Если дерево падает в лесу, и нет никого рядом, чтобы это услышать, — создаёт ли дерево звук?

АЛЬБЕРТ: Разумеется! Что за глупый вопрос? Каждый раз, когда я слышал падение дерева, оно создавало звук, поэтому я считаю, что остальные деревья тоже создают звуки в процессе падения. Я не думаю, что мир ведёт себя по-разному в зависимости от того, смотрю я на него или нет.

БАРРИ: Секундочку! Если никто не может этого услышать, то как это может быть звуком?

В этом примере Барри спорит с Альбертом из-за действительно отличающегося интуитивного понимания того, что представляет из себя звук. Однако, Стандартный Диспут может возникнуть и множеством других путей. У Барри может быть мотив отвергать вывод Альберта. Или Барри может быть скептиком, который, услышав аргумент Альберта, машинально исследовал его на наличие логических ошибок, а затем, найдя контраргумент, автоматически принял его, не запустив второй слой поиска в попытке найти контрконтраргумент, таким образом убедив себя в правоте противоположной позиции. Для этого необязательно, чтобы прежняя интуиция Барри — та интуиция, которую проявил бы Барри, спроси мы его до того, как заговорил Альберт — отличалась от интуиции Альберта.

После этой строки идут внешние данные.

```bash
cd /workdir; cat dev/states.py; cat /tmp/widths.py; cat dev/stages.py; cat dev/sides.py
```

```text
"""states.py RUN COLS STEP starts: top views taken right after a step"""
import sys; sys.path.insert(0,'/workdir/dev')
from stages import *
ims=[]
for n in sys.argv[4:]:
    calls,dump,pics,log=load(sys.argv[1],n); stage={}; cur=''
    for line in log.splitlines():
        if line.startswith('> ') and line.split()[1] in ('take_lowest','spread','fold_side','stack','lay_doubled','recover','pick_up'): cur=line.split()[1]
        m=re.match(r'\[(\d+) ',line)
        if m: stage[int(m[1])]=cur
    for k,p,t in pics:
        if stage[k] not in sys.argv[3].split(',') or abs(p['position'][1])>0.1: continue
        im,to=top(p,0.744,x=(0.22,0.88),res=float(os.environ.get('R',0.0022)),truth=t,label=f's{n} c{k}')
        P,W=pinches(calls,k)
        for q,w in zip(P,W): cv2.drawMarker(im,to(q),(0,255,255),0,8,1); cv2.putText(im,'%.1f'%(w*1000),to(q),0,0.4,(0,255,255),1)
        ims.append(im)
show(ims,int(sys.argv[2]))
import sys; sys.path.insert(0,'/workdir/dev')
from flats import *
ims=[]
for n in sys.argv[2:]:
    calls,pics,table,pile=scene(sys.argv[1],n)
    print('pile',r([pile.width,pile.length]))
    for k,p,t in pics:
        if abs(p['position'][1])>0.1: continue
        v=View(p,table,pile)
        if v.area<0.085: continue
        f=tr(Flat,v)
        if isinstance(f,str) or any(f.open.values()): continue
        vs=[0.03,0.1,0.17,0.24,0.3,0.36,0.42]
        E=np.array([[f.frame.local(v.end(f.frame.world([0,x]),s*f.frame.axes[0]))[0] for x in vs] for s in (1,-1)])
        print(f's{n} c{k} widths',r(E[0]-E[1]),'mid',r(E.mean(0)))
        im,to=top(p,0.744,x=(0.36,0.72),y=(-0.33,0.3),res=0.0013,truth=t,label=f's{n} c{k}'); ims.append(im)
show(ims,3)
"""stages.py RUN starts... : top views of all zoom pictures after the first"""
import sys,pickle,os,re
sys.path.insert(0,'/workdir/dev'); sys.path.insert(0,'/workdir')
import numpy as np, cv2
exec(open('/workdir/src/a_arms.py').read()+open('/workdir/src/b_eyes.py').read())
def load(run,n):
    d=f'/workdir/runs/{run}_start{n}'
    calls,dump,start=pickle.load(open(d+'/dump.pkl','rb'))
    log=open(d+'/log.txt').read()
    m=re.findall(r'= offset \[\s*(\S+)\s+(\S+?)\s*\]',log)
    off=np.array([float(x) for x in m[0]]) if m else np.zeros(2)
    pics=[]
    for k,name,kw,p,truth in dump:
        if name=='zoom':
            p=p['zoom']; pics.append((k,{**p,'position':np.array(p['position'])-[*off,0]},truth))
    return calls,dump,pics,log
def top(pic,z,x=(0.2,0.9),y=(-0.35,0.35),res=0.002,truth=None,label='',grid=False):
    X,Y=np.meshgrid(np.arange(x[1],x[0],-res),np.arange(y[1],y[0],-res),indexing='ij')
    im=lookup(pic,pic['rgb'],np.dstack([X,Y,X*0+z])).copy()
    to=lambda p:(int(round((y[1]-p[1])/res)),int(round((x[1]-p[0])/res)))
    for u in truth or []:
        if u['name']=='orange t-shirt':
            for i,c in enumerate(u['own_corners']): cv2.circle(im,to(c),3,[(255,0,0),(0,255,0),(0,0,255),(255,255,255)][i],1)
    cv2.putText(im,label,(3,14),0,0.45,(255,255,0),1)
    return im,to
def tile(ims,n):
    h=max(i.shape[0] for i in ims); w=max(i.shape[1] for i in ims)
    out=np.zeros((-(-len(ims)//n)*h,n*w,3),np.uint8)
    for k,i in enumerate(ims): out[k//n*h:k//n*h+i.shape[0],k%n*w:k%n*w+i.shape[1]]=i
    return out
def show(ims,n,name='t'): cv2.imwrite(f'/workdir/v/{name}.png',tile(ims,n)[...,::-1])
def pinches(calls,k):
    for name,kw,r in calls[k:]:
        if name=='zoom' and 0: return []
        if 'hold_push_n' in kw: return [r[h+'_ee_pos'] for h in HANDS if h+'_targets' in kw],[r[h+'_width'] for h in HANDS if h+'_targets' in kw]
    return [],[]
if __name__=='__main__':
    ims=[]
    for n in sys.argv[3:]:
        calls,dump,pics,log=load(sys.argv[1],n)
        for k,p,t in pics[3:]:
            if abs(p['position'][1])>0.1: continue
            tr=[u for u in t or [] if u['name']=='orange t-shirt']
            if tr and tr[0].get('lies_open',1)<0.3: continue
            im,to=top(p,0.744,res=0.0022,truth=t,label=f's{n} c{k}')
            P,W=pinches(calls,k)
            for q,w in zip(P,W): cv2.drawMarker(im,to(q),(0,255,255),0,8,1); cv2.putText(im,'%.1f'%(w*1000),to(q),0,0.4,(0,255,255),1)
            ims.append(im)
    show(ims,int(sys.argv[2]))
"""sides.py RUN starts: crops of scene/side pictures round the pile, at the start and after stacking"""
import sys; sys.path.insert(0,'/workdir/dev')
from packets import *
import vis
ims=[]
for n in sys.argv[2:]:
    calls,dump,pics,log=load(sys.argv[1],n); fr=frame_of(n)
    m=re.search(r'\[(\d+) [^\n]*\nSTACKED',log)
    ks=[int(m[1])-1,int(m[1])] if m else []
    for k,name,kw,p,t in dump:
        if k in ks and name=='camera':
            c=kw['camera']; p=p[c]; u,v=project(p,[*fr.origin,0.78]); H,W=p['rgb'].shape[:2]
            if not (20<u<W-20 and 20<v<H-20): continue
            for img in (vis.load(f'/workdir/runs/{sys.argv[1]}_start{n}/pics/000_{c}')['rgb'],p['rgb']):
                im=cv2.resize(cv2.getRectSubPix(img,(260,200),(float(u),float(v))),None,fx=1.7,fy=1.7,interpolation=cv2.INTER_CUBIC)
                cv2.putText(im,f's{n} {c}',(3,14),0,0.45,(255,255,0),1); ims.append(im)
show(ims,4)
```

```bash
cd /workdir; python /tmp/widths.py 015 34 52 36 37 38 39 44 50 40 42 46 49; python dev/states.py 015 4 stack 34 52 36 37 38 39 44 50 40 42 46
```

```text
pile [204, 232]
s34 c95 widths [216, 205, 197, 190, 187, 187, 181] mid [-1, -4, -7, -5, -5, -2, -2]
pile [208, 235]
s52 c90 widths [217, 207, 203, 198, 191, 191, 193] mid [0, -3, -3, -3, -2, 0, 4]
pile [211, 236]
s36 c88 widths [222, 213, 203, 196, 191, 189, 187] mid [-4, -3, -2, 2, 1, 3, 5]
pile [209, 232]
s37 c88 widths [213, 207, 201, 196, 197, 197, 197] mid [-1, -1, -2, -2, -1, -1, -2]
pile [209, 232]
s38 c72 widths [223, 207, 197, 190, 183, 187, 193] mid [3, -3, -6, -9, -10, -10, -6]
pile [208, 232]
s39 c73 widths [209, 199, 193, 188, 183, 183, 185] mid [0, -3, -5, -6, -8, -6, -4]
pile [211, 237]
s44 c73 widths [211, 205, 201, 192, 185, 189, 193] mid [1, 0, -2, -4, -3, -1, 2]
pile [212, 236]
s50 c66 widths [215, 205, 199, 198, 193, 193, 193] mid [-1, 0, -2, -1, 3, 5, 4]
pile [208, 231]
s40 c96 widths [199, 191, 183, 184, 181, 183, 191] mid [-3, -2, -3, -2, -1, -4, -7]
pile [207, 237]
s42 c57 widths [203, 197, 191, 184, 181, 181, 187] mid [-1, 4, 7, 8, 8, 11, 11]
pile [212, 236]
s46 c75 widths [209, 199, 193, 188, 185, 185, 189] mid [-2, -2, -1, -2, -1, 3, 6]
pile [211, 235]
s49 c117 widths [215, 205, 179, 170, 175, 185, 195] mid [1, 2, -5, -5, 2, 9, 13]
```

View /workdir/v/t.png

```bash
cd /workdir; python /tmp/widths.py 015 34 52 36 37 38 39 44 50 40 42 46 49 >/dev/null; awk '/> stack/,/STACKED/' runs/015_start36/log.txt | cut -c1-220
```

Ну, в любом случае, даже если интуиция Барри изначально не отличалась от альбертовой, сейчас они точно разнятся.

АЛЬБЕРТ: В смысле? Корни дерева ломаются, ствол начинает валиться и в итоге врезается в землю. Всё это создаёт вибрации, передающиеся по воздуху и через землю. Именно сюда уходит энергия падения: в тепло и звук. Ты хочешь сказать, что если люди ушли из леса, то деревья начинают нарушать закон сохранения энергии?

БАРРИ: Но никто ничего не слышит. Если в лесу нет людей — будем считать, что в лесу нет вообще никаких обладателей нервной системы, достаточно сложной для того, чтобы уметь «слышать» — то никто не слышит звука.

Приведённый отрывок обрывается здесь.